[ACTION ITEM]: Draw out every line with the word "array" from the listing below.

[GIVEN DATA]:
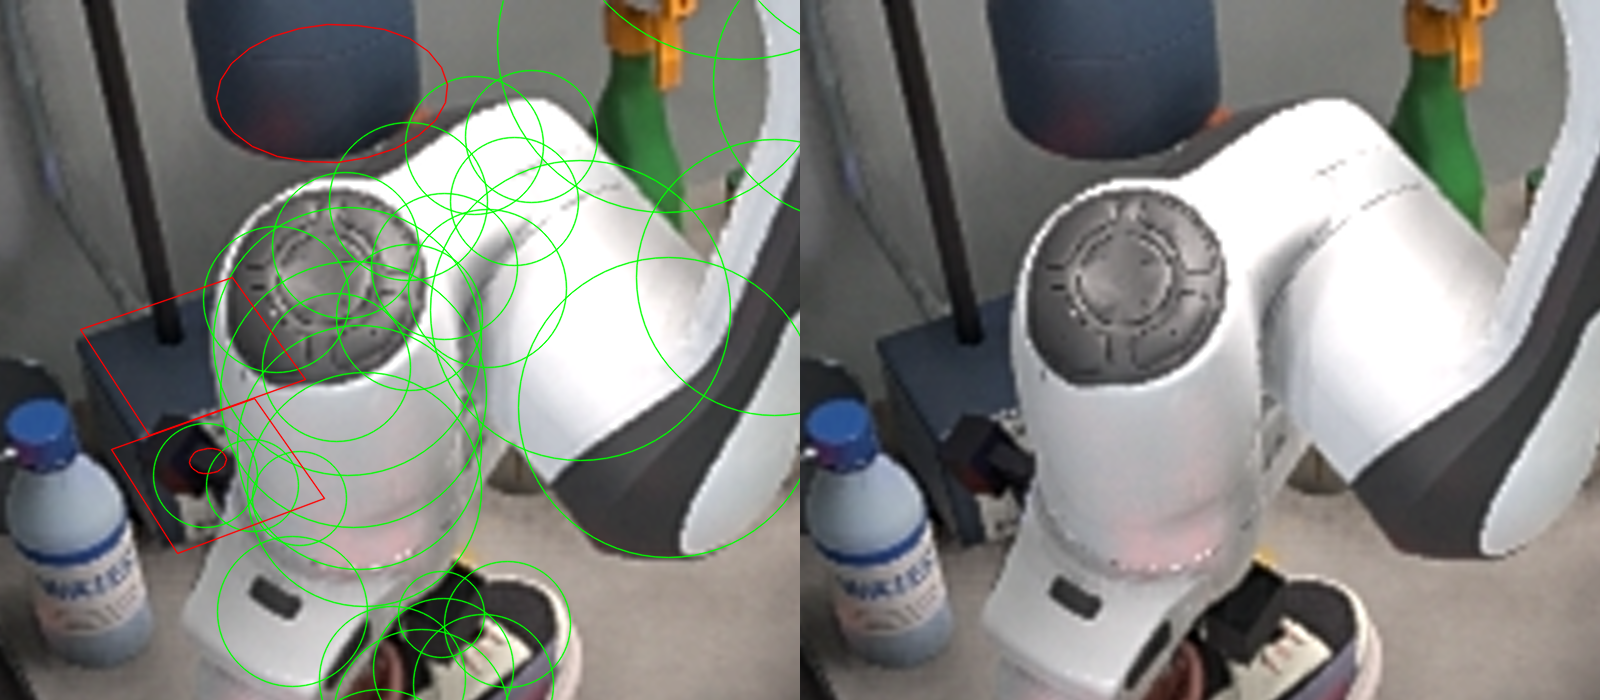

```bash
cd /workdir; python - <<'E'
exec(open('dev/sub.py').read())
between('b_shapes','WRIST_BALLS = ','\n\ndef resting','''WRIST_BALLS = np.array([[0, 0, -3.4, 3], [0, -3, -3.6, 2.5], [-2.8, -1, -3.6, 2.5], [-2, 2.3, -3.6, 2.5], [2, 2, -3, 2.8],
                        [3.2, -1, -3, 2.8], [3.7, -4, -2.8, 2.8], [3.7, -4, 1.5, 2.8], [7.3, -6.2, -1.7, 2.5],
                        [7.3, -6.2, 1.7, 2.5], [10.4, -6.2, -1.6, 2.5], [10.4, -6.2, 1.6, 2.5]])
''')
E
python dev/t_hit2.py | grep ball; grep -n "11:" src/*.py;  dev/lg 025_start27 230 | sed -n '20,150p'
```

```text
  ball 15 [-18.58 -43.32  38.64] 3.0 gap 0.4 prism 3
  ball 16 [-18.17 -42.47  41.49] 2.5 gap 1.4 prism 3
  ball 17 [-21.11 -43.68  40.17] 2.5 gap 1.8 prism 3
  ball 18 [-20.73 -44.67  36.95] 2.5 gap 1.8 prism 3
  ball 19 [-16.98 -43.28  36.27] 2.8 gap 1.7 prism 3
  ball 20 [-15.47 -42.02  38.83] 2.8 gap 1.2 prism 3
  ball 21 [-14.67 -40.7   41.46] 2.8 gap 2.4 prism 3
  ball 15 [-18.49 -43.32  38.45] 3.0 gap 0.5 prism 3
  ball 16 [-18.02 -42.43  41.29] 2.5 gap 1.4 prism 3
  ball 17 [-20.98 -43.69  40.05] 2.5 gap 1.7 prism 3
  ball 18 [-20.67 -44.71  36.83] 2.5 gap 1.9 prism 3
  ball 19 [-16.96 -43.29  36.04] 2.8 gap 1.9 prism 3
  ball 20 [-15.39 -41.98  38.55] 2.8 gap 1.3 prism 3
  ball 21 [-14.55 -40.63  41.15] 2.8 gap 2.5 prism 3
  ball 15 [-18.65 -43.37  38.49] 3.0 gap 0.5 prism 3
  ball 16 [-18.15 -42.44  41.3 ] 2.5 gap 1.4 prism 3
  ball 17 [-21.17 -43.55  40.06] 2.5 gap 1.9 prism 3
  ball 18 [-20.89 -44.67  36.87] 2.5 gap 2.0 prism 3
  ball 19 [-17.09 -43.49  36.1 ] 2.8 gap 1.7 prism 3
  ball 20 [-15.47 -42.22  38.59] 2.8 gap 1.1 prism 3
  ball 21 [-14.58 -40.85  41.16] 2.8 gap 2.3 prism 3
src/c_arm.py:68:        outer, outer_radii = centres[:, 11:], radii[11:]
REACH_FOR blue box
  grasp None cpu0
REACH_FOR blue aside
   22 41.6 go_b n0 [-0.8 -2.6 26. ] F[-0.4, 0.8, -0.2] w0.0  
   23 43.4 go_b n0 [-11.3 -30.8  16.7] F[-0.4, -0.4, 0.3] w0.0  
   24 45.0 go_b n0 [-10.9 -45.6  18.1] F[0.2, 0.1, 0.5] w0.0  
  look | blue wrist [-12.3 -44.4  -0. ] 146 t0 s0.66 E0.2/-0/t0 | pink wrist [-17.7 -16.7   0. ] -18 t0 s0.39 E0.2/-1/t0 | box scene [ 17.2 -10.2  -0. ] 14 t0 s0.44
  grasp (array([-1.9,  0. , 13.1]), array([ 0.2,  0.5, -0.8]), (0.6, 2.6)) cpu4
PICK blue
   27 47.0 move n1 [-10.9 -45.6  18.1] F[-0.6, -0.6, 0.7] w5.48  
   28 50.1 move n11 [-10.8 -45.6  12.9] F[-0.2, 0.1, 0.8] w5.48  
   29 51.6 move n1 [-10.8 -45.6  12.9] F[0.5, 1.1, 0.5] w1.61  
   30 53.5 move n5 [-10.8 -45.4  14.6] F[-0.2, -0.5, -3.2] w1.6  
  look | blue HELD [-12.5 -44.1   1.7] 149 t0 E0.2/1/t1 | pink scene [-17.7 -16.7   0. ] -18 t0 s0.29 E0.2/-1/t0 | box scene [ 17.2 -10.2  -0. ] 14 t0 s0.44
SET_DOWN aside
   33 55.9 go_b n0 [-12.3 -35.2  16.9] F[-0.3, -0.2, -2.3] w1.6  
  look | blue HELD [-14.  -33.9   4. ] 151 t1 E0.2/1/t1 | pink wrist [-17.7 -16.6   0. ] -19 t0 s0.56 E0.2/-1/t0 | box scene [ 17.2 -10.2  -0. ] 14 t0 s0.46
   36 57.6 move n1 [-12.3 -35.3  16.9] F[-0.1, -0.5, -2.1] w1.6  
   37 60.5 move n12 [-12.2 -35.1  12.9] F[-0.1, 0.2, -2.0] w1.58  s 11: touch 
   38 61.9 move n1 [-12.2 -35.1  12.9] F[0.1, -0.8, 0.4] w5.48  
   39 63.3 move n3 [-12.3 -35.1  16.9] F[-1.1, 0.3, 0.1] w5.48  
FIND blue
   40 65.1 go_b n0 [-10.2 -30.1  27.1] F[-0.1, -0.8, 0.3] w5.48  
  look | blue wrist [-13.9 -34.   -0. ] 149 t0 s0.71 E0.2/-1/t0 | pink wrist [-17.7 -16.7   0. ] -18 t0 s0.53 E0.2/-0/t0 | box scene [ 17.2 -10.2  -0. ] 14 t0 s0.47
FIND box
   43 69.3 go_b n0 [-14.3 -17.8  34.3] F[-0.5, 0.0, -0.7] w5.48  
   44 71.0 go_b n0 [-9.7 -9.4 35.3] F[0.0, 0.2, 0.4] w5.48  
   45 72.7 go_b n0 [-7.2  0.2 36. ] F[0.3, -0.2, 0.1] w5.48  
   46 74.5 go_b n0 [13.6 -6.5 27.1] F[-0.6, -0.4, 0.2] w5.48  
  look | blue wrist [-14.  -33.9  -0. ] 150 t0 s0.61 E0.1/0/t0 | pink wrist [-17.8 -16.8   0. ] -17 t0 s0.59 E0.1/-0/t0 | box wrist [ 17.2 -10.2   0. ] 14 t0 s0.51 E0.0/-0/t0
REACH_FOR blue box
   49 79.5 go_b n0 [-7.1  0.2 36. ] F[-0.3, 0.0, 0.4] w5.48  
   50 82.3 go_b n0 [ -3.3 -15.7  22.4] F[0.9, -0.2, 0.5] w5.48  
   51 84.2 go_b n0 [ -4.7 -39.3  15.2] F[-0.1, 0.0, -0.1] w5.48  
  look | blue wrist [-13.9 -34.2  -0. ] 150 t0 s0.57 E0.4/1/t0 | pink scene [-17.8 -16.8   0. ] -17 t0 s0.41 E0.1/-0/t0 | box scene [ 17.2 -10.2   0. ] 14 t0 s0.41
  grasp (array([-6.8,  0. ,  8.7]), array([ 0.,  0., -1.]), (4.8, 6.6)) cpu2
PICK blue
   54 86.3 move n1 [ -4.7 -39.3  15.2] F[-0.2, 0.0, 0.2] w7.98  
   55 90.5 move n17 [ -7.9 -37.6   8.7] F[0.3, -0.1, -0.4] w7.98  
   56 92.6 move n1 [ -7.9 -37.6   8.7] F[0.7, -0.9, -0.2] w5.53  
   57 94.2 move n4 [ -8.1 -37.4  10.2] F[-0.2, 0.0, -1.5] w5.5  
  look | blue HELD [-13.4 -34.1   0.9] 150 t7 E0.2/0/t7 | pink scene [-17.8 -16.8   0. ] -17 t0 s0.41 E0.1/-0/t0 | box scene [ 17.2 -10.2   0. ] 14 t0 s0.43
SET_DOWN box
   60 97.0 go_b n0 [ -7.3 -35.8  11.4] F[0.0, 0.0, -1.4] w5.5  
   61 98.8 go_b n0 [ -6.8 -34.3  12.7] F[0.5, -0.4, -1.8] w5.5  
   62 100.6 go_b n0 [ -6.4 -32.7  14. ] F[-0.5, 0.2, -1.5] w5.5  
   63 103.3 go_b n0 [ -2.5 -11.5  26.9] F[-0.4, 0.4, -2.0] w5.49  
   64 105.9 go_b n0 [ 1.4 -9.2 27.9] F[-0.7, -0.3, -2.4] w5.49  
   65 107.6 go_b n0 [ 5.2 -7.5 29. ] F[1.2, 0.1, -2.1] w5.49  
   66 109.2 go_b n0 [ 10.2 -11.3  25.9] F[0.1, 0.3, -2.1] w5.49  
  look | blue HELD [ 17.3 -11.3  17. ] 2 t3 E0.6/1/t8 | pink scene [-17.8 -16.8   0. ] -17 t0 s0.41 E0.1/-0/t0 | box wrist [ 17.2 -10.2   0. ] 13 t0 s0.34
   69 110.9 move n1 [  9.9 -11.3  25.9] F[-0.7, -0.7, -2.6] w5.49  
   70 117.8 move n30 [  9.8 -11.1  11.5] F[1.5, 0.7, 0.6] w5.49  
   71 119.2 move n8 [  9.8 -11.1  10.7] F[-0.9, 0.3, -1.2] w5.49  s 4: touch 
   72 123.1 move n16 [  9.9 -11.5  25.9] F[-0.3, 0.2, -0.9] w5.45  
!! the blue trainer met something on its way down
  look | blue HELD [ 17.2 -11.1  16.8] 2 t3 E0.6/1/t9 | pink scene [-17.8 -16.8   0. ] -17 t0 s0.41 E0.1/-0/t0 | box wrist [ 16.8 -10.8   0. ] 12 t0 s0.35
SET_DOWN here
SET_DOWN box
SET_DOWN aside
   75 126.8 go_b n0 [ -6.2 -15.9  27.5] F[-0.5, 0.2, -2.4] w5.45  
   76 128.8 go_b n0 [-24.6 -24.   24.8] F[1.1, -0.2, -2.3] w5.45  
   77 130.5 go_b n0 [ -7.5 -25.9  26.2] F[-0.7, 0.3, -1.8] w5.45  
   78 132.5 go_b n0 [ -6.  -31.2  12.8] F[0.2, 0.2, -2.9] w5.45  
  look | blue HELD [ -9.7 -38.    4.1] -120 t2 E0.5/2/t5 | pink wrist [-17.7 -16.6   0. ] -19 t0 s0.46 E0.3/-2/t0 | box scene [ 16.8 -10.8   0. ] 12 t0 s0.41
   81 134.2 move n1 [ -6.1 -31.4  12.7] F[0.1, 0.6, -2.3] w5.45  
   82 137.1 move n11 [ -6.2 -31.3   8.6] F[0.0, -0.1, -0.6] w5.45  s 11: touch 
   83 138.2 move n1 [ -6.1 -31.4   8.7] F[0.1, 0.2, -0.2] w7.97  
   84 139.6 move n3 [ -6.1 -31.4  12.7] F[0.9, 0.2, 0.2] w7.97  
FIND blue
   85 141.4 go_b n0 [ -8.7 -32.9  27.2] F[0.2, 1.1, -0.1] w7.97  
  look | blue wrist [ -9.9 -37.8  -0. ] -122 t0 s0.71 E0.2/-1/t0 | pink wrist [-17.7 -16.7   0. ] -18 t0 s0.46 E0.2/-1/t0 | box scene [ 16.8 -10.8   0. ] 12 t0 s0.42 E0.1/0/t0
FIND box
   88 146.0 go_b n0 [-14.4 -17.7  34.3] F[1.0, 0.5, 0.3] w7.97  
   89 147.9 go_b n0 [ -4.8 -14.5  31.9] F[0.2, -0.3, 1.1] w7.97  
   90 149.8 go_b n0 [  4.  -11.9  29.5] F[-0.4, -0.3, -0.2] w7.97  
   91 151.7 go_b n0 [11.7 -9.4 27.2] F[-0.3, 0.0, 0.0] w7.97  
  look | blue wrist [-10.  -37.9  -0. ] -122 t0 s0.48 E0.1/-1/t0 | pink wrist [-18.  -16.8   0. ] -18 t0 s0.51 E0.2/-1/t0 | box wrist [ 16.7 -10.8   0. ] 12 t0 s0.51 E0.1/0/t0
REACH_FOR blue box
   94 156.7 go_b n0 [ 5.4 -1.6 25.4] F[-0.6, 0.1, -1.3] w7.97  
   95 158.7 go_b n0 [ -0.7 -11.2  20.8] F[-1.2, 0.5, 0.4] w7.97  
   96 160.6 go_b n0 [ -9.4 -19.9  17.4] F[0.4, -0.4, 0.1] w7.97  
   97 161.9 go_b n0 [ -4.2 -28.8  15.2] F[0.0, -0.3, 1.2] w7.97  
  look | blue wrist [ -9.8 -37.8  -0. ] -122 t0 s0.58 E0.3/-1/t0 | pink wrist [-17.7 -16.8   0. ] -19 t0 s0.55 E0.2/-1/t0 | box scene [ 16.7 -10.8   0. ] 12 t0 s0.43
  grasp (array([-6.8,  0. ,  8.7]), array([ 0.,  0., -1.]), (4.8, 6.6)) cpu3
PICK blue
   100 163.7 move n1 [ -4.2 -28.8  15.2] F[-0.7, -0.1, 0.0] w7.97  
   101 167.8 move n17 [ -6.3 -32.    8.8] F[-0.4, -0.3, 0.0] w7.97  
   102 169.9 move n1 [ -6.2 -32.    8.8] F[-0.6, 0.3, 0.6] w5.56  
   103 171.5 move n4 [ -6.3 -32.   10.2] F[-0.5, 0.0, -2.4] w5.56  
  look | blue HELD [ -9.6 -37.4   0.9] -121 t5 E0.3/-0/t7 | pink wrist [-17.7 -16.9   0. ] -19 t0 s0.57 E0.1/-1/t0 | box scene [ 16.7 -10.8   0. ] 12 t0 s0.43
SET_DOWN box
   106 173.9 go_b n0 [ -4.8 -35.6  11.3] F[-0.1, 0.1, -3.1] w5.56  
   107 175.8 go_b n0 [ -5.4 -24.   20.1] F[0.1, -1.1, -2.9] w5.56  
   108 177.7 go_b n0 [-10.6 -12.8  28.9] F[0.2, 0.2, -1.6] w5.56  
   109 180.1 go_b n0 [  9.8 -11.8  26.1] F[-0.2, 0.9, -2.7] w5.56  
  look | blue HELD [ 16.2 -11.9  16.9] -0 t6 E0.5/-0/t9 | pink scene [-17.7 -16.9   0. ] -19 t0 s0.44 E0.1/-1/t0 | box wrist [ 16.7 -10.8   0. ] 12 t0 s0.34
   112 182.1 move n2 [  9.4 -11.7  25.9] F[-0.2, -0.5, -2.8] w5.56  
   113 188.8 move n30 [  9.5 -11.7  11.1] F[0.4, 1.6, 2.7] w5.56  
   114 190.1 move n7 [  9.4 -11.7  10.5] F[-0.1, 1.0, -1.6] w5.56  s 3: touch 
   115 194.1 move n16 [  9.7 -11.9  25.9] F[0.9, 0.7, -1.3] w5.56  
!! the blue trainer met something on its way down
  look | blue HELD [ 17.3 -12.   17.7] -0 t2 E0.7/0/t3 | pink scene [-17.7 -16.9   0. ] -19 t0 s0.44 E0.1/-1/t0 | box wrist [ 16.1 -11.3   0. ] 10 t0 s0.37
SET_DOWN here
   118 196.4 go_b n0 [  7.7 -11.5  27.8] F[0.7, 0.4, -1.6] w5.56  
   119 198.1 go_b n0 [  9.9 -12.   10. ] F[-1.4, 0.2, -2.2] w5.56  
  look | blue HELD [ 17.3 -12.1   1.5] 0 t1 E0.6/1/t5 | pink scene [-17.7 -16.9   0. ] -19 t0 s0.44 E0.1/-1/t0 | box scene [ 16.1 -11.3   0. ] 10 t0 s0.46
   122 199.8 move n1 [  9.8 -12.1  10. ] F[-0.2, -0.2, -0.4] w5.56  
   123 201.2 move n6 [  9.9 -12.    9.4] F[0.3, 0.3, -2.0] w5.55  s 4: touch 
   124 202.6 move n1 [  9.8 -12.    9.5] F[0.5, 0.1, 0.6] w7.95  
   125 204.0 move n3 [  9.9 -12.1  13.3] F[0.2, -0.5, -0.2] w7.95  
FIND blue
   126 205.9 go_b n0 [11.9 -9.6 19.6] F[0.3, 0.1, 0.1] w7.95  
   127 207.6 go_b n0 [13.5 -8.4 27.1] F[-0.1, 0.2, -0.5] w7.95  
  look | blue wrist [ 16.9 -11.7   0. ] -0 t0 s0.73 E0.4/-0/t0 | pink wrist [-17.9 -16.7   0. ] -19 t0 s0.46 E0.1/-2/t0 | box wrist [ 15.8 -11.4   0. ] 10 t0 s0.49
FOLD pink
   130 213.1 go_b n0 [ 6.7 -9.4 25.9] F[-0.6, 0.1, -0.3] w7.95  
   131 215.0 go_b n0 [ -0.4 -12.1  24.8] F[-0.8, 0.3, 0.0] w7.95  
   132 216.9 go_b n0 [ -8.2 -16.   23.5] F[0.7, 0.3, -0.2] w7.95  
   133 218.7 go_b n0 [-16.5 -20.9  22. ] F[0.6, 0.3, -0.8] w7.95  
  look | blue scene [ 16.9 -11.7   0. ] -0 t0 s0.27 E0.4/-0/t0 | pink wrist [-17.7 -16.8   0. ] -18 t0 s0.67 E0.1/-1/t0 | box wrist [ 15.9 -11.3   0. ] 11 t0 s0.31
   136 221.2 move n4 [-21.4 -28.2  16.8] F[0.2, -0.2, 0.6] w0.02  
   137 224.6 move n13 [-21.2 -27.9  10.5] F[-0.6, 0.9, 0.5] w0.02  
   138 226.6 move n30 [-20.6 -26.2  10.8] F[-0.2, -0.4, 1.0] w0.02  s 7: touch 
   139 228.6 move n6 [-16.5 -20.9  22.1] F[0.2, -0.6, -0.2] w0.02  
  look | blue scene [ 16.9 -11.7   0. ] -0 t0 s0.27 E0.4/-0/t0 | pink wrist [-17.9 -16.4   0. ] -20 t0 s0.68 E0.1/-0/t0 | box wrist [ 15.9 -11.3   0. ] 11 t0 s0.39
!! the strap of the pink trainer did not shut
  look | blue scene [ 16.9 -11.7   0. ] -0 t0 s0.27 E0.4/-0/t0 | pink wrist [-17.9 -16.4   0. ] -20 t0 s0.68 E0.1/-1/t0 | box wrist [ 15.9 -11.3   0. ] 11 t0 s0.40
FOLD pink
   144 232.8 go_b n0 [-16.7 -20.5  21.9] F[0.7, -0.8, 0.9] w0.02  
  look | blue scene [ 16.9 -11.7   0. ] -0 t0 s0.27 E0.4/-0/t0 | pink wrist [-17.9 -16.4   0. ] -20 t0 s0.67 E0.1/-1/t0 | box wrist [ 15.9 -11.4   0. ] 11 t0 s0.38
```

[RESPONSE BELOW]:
between('b_shapes','WRIST_BALLS = ','\n\ndef resting','''WRIST_BALLS = np.array([[0, 0, -3.4, 3], [0, -3, -3.6, 2.5], [-2.8, -1, -3.6, 2.5], [-2, 2.3, -3.6, 2.5], [2, 2, -3, 2.8],
  grasp (array([-1.9,  0. , 13.1]), array([ 0.2,  0.5, -0.8]), (0.6, 2.6)) cpu4
  grasp (array([-6.8,  0. ,  8.7]), array([ 0.,  0., -1.]), (4.8, 6.6)) cpu2
  grasp (array([-6.8,  0. ,  8.7]), array([ 0.,  0., -1.]), (4.8, 6.6)) cpu3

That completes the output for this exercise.